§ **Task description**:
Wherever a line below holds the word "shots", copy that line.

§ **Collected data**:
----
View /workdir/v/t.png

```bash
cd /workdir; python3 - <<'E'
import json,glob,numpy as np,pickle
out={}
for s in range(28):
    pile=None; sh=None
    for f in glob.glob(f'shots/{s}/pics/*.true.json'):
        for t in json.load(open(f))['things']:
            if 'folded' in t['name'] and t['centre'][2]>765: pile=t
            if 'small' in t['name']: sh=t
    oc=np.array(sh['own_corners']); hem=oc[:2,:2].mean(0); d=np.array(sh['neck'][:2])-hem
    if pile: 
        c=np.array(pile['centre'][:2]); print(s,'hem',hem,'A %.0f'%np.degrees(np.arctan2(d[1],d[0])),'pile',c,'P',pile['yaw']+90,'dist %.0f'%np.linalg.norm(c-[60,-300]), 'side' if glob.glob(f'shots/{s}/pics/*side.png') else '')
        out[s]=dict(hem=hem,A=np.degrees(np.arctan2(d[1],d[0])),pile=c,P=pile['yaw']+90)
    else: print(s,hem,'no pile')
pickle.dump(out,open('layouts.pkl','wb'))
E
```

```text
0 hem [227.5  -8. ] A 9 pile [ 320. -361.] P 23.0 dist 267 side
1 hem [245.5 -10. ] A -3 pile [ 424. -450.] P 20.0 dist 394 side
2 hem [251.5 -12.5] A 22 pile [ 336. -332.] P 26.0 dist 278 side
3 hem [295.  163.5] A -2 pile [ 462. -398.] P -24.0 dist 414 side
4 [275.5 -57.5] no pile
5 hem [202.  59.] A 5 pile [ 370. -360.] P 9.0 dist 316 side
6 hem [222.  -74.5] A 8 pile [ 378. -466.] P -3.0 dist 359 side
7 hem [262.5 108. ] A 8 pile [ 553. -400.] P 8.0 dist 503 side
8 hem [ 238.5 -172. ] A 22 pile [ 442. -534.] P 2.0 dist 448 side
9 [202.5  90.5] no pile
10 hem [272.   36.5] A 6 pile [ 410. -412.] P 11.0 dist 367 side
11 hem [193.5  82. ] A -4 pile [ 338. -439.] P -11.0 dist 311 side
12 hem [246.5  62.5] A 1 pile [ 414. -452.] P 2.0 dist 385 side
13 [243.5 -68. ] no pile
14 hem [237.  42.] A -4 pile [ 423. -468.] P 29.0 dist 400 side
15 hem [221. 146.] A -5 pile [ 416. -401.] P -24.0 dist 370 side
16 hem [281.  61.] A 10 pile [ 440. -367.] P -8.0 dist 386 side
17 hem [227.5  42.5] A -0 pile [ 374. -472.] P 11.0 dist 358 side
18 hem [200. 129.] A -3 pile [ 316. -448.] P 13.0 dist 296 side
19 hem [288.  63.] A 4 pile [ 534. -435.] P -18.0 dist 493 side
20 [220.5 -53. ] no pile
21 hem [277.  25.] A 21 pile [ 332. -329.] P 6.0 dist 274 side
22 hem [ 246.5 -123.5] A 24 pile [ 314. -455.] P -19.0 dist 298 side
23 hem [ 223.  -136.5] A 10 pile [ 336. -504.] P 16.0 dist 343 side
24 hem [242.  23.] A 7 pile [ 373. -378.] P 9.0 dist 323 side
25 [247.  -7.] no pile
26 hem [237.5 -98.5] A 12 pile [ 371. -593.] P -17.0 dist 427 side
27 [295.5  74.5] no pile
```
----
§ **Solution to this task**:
    for f in glob.glob(f'shots/{s}/pics/*.true.json'):
        c=np.array(pile['centre'][:2]); print(s,'hem',hem,'A %.0f'%np.degrees(np.arctan2(d[1],d[0])),'pile',c,'P',pile['yaw']+90,'dist %.0f'%np.linalg.norm(c-[60,-300]), 'side' if glob.glob(f'shots/{s}/pics/*side.png') else '')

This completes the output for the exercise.